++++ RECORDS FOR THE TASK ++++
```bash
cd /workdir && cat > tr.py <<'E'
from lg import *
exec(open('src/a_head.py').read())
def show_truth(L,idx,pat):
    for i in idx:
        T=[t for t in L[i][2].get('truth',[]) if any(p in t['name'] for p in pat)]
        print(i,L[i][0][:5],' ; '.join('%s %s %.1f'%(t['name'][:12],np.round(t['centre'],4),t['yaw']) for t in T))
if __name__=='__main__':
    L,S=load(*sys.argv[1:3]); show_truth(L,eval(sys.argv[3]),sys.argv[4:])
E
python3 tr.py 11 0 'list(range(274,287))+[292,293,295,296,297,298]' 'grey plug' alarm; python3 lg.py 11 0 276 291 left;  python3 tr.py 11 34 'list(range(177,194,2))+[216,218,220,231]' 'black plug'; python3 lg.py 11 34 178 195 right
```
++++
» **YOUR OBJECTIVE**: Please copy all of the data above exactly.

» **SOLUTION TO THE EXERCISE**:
```bash
cd /workdir && cat > tr.py <<'E'
from lg import *
exec(open('src/a_head.py').read())
def show_truth(L,idx,pat):
    for i in idx:
        T=[t for t in L[i][2].get('truth',[]) if any(p in t['name'] for p in pat)]
        print(i,L[i][0][:5],' ; '.join('%s %s %.1f'%(t['name'][:12],np.round(t['centre'],4),t['yaw']) for t in T))
if __name__=='__main__':
    L,S=load(*sys.argv[1:3]); show_truth(L,eval(sys.argv[3]),sys.argv[4:])
E
python3 tr.py 11 0 'list(range(274,287))+[292,293,295,296,297,298]' 'grey plug' alarm; python3 lg.py 11 0 276 291 left;  python3 tr.py 11 34 'list(range(177,194,2))+[216,218,220,231]' 'black plug'; python3 lg.py 11 34 178 195 right
```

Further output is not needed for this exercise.